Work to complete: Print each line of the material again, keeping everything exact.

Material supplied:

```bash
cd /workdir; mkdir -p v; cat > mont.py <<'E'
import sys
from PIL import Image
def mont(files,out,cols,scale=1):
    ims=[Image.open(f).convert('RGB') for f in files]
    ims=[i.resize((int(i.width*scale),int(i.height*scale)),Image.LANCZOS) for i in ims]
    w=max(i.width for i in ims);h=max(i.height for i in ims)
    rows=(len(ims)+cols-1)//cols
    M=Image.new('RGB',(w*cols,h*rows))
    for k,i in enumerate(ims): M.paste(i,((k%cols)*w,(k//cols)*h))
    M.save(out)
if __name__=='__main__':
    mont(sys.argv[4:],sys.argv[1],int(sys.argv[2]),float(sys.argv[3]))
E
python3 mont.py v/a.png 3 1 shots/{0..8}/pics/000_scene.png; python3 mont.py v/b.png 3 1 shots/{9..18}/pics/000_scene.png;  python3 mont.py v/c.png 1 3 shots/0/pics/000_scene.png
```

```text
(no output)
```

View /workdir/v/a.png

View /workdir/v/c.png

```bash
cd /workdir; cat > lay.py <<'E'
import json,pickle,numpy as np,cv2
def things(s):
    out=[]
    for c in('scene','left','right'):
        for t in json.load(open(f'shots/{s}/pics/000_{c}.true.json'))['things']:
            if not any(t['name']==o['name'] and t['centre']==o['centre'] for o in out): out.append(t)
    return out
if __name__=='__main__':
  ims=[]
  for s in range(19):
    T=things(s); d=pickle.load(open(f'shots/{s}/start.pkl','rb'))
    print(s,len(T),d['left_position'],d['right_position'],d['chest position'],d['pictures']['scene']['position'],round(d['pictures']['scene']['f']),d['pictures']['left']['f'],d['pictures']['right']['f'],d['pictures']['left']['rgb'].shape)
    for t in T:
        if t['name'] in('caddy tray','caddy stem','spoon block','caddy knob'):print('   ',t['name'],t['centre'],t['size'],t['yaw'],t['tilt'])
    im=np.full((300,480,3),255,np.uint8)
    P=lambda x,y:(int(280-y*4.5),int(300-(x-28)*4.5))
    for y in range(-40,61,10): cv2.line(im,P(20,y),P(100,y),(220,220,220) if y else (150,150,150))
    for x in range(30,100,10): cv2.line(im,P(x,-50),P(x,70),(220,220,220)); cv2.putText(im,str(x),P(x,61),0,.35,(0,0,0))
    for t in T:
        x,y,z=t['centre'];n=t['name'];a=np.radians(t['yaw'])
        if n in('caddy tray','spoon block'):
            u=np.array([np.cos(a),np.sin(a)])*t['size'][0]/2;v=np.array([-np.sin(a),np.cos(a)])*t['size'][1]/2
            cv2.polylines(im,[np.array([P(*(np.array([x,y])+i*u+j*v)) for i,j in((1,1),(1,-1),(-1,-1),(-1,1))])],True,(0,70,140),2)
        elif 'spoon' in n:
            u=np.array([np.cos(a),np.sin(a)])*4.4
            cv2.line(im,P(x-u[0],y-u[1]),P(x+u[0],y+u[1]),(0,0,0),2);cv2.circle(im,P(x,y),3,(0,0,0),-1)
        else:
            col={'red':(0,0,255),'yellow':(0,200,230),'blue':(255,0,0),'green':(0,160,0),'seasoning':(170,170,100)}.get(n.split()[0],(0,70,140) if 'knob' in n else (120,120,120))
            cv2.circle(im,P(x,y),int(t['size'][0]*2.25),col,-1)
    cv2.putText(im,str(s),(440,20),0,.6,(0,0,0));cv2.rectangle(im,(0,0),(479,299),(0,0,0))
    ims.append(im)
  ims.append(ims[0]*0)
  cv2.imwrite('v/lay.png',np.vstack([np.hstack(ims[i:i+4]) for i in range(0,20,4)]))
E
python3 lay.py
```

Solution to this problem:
```bash
cd /workdir; mkdir -p v; cat > mont.py <<'E'
import sys
from PIL import Image
def mont(files,out,cols,scale=1):
    ims=[Image.open(f).convert('RGB') for f in files]
    ims=[i.resize((int(i.width*scale),int(i.height*scale)),Image.LANCZOS) for i in ims]
    w=max(i.width for i in ims);h=max(i.height for i in ims)
    rows=(len(ims)+cols-1)//cols
    M=Image.new('RGB',(w*cols,h*rows))
    for k,i in enumerate(ims): M.paste(i,((k%cols)*w,(k//cols)*h))
    M.save(out)
if __name__=='__main__':
    mont(sys.argv[4:],sys.argv[1],int(sys.argv[2]),float(sys.argv[3]))
E
python3 mont.py v/a.png 3 1 shots/{0..8}/pics/000_scene.png; python3 mont.py v/b.png 3 1 shots/{9..18}/pics/000_scene.png;  python3 mont.py v/c.png 1 3 shots/0/pics/000_scene.png
```

```text
(no output)
```

View /workdir/v/a.png

View /workdir/v/c.png

```bash
cd /workdir; cat > lay.py <<'E'
import json,pickle,numpy as np,cv2
def things(s):
    out=[]
    for c in('scene','left','right'):
        for t in json.load(open(f'shots/{s}/pics/000_{c}.true.json'))['things']:
            if not any(t['name']==o['name'] and t['centre']==o['centre'] for o in out): out.append(t)
    return out
if __name__=='__main__':
  ims=[]
  for s in range(19):
    T=things(s); d=pickle.load(open(f'shots/{s}/start.pkl','rb'))
    print(s,len(T),d['left_position'],d['right_position'],d['chest position'],d['pictures']['scene']['position'],round(d['pictures']['scene']['f']),d['pictures']['left']['f'],d['pictures']['right']['f'],d['pictures']['left']['rgb'].shape)
    for t in T:
        if t['name'] in('caddy tray','caddy stem','spoon block','caddy knob'):print('   ',t['name'],t['centre'],t['size'],t['yaw'],t['tilt'])
    im=np.full((300,480,3),255,np.uint8)
    P=lambda x,y:(int(280-y*4.5),int(300-(x-28)*4.5))
    for y in range(-40,61,10): cv2.line(im,P(20,y),P(100,y),(220,220,220) if y else (150,150,150))
    for x in range(30,100,10): cv2.line(im,P(x,-50),P(x,70),(220,220,220)); cv2.putText(im,str(x),P(x,61),0,.35,(0,0,0))
    for t in T:
        x,y,z=t['centre'];n=t['name'];a=np.radians(t['yaw'])
        if n in('caddy tray','spoon block'):
            u=np.array([np.cos(a),np.sin(a)])*t['size'][0]/2;v=np.array([-np.sin(a),np.cos(a)])*t['size'][1]/2
            cv2.polylines(im,[np.array([P(*(np.array([x,y])+i*u+j*v)) for i,j in((1,1),(1,-1),(-1,-1),(-1,1))])],True,(0,70,140),2)
        elif 'spoon' in n:
            u=np.array([np.cos(a),np.sin(a)])*4.4
            cv2.line(im,P(x-u[0],y-u[1]),P(x+u[0],y+u[1]),(0,0,0),2);cv2.circle(im,P(x,y),3,(0,0,0),-1)
        else:
            col={'red':(0,0,255),'yellow':(0,200,230),'blue':(255,0,0),'green':(0,160,0),'seasoning':(170,170,100)}.get(n.split()[0],(0,70,140) if 'knob' in n else (120,120,120))
            cv2.circle(im,P(x,y),int(t['size'][0]*2.25),col,-1)
    cv2.putText(im,str(s),(440,20),0,.6,(0,0,0));cv2.rectangle(im,(0,0),(479,299),(0,0,0))
    ims.append(im)
  ims.append(ims[0]*0)
  cv2.imwrite('v/lay.png',np.vstack([np.hstack(ims[i:i+4]) for i in range(0,20,4)]))
E
python3 lay.py
```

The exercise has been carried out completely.